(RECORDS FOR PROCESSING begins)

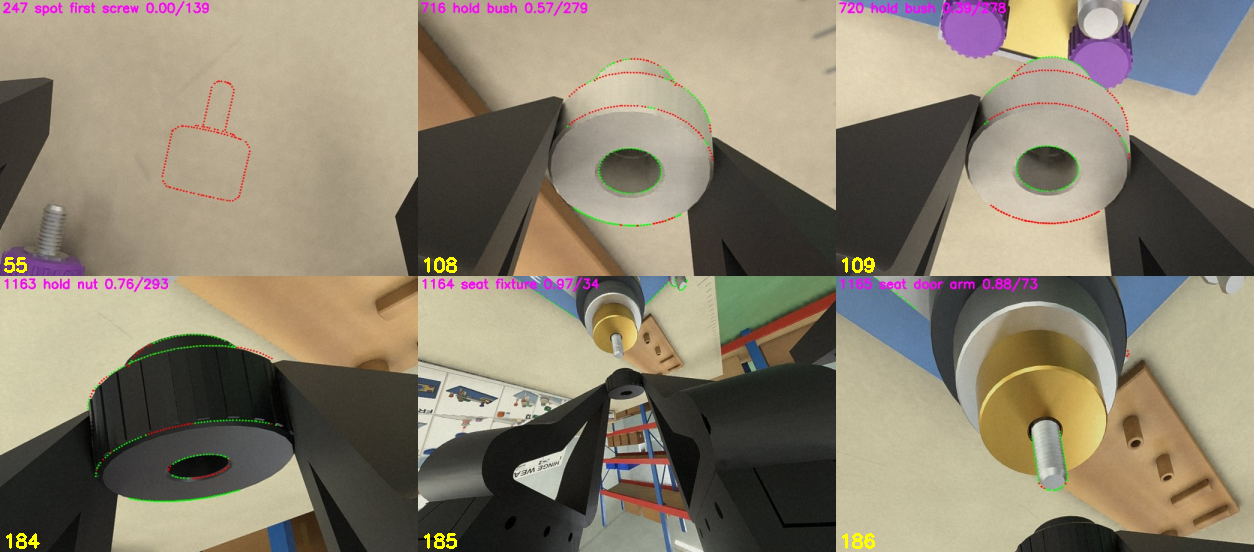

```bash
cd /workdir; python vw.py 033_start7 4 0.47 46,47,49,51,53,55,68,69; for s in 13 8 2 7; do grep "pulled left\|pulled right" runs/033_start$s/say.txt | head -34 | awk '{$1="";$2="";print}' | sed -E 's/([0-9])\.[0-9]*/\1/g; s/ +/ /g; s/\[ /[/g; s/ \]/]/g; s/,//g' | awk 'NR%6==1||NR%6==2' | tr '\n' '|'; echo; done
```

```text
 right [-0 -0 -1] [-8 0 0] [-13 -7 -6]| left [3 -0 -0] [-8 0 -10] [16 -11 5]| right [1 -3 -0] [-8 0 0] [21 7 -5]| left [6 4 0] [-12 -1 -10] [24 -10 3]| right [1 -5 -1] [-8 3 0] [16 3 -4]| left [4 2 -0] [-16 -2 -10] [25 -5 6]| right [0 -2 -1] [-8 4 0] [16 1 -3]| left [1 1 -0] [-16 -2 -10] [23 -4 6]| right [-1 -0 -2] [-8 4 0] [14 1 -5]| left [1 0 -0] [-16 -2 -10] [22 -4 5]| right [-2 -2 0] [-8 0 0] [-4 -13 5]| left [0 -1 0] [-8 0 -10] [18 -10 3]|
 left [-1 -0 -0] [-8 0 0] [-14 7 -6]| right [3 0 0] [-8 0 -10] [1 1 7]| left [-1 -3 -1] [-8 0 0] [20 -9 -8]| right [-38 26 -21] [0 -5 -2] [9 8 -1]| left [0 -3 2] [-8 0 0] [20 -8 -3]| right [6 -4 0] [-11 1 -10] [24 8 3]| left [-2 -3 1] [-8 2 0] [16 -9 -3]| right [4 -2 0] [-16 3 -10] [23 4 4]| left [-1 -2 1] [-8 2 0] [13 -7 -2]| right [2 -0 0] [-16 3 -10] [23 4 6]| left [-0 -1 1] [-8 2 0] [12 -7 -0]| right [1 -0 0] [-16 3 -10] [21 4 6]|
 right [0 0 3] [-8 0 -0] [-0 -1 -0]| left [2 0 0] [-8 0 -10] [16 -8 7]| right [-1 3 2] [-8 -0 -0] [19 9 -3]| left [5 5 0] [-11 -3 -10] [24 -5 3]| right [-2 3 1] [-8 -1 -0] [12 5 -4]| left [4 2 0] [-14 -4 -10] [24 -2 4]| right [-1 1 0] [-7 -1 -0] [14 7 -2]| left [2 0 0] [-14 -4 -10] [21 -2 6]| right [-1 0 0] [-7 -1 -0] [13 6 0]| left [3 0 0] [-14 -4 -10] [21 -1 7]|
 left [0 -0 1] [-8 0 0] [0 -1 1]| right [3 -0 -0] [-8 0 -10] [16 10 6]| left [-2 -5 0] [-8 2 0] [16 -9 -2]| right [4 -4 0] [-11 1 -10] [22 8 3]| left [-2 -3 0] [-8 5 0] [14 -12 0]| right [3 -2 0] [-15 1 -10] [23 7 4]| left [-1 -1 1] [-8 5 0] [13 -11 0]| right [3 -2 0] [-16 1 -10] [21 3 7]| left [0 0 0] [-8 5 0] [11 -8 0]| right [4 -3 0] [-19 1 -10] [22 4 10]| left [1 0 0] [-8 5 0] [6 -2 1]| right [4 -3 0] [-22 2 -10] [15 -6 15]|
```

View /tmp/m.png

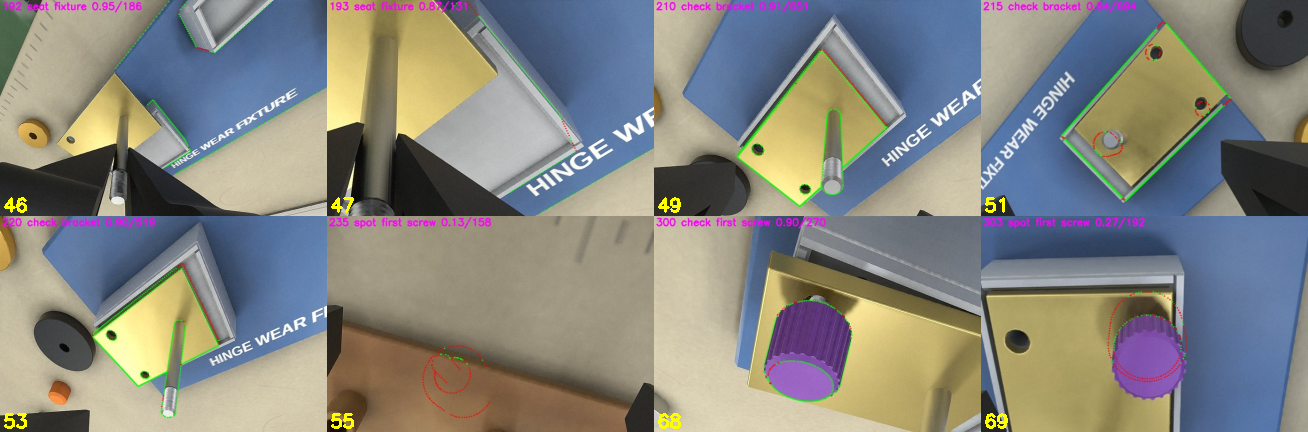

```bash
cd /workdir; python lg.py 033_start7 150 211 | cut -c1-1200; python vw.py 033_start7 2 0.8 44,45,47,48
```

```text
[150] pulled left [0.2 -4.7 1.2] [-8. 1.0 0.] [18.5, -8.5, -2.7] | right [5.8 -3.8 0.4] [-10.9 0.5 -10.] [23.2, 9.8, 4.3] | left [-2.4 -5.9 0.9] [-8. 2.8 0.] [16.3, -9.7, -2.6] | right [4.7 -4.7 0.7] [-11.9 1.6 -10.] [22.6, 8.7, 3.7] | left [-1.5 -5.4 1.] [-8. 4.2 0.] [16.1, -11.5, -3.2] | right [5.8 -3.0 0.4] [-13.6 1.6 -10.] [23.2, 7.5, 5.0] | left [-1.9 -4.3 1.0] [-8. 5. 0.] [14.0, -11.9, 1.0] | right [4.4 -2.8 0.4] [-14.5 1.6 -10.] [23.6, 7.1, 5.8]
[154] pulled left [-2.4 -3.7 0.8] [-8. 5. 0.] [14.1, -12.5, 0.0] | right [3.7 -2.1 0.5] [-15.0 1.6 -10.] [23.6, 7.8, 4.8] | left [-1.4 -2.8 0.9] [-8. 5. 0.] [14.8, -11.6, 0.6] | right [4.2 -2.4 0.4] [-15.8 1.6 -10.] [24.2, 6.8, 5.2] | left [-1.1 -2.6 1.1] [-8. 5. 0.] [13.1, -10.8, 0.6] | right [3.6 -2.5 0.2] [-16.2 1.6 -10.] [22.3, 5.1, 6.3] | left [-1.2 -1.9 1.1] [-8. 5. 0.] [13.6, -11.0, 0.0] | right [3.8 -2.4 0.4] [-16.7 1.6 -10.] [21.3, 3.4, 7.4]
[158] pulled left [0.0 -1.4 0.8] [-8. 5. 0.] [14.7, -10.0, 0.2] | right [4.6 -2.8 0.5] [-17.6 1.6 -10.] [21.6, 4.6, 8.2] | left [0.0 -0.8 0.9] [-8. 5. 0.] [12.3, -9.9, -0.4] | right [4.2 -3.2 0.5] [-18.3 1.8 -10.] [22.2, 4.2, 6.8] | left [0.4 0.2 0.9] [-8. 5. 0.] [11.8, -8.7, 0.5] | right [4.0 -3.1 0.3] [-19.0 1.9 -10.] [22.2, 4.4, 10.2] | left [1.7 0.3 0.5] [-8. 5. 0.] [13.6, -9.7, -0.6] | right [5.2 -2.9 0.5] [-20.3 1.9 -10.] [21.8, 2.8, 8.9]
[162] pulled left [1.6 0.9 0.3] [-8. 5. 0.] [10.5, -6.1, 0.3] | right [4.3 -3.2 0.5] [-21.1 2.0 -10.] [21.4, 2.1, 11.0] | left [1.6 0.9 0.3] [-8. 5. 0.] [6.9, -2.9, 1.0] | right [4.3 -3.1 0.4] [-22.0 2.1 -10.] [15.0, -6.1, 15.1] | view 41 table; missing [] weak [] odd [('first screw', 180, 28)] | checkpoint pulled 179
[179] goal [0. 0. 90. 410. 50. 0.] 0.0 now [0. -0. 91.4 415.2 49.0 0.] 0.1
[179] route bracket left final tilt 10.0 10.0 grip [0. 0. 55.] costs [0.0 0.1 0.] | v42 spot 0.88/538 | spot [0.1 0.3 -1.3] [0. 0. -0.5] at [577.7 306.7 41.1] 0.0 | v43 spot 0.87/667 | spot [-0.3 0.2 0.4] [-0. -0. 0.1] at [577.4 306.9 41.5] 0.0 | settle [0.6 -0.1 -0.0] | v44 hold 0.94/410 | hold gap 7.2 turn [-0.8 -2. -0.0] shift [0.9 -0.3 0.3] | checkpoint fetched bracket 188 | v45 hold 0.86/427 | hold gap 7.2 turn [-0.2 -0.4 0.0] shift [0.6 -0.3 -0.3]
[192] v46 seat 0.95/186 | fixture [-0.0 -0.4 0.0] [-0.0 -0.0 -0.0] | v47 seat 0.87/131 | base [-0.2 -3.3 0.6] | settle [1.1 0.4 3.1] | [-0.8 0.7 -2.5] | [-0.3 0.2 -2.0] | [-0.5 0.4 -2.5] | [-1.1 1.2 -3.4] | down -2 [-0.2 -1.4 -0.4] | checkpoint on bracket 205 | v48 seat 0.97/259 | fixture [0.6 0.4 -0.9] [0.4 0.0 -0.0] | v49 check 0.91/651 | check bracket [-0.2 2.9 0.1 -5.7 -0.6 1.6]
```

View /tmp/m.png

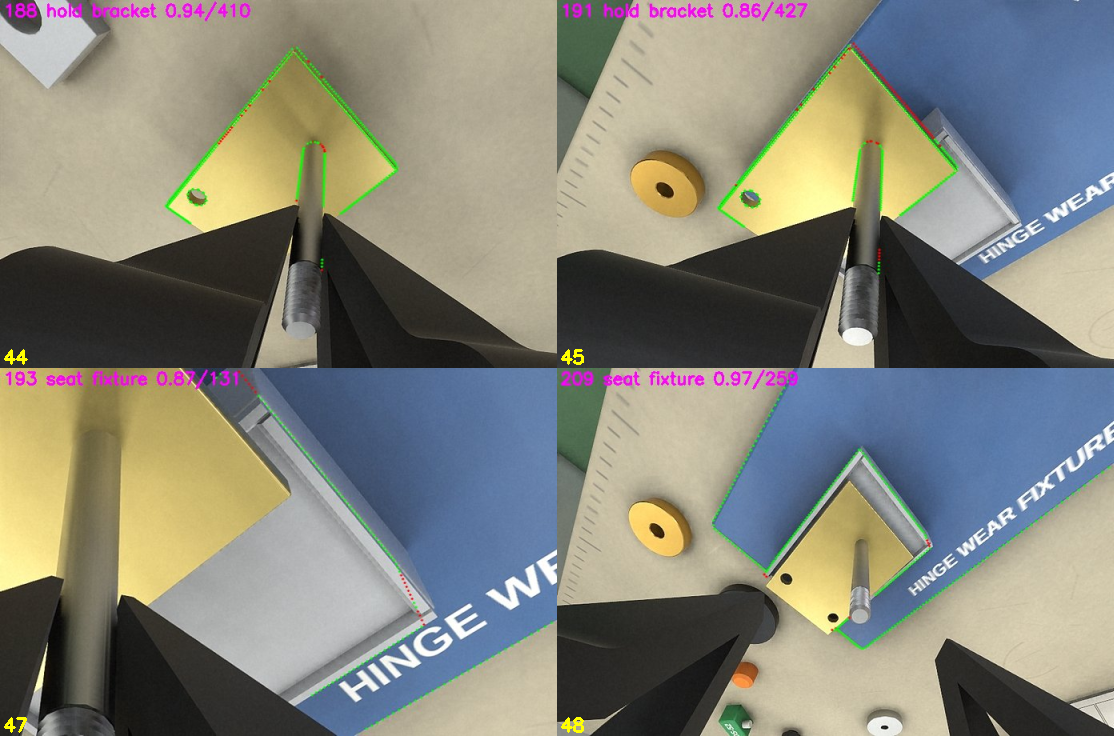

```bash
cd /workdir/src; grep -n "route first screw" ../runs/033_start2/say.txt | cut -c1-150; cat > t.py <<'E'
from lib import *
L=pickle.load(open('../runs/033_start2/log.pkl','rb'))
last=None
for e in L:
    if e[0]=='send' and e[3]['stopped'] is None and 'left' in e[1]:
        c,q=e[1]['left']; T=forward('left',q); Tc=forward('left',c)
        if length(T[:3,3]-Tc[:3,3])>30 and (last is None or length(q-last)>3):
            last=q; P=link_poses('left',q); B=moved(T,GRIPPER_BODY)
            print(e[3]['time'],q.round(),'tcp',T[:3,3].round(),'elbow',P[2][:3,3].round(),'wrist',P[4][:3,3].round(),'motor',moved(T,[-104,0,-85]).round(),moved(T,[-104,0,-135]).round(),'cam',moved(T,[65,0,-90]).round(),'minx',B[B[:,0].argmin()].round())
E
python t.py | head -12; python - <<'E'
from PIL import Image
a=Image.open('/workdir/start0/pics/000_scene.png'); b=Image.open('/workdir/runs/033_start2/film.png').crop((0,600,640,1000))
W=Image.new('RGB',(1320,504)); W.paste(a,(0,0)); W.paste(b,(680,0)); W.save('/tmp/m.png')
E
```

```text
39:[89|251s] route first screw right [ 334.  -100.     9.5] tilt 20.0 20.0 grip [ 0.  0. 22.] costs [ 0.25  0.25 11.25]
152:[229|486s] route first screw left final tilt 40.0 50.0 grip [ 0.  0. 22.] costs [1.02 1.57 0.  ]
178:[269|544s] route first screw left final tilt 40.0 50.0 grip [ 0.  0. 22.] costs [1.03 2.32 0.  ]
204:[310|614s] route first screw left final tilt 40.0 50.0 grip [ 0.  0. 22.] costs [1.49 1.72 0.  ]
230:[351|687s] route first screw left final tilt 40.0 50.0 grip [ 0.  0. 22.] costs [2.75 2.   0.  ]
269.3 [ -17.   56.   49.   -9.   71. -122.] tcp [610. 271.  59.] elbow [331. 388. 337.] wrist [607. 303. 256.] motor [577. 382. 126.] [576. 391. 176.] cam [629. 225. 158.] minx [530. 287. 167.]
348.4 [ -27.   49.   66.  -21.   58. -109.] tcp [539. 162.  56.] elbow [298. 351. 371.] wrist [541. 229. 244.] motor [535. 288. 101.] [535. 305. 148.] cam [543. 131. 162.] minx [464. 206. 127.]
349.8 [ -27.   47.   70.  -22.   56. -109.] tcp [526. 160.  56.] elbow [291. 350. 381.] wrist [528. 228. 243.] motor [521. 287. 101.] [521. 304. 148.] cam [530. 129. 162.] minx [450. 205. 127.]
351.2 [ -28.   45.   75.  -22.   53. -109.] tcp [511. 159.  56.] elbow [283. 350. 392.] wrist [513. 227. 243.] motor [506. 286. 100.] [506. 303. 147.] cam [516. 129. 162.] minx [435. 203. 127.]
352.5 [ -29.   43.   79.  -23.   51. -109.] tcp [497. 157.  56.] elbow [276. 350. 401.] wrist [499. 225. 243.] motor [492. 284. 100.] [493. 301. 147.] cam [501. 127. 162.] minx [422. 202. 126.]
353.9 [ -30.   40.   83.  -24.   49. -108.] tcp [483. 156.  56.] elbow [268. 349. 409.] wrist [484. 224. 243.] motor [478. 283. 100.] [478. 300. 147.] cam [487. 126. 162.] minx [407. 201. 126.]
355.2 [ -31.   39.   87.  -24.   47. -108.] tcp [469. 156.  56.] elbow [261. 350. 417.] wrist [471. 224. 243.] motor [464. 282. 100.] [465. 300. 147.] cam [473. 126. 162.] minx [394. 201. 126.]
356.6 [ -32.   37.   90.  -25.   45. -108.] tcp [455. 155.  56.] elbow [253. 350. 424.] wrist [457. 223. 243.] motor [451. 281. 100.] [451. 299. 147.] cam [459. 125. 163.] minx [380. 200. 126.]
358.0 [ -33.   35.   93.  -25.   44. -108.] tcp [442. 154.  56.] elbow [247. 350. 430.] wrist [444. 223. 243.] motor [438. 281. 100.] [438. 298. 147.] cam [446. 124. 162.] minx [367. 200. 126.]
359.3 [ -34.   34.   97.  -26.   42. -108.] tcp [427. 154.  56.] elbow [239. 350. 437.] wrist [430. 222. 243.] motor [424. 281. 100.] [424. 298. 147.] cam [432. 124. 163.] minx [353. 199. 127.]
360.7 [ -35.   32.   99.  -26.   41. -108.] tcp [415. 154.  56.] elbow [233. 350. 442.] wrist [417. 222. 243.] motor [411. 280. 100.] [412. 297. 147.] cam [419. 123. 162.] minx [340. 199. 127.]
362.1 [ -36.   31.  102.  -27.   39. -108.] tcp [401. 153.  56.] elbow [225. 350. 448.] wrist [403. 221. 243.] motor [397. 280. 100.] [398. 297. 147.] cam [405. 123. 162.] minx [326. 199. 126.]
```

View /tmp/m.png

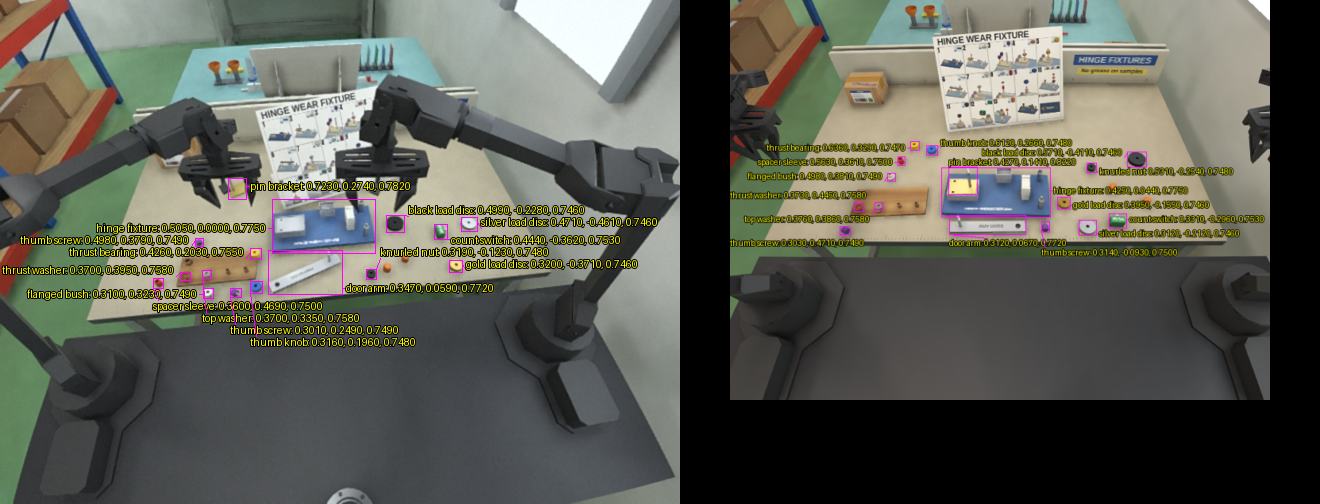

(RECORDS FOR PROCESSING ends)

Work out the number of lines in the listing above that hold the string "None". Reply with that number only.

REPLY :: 3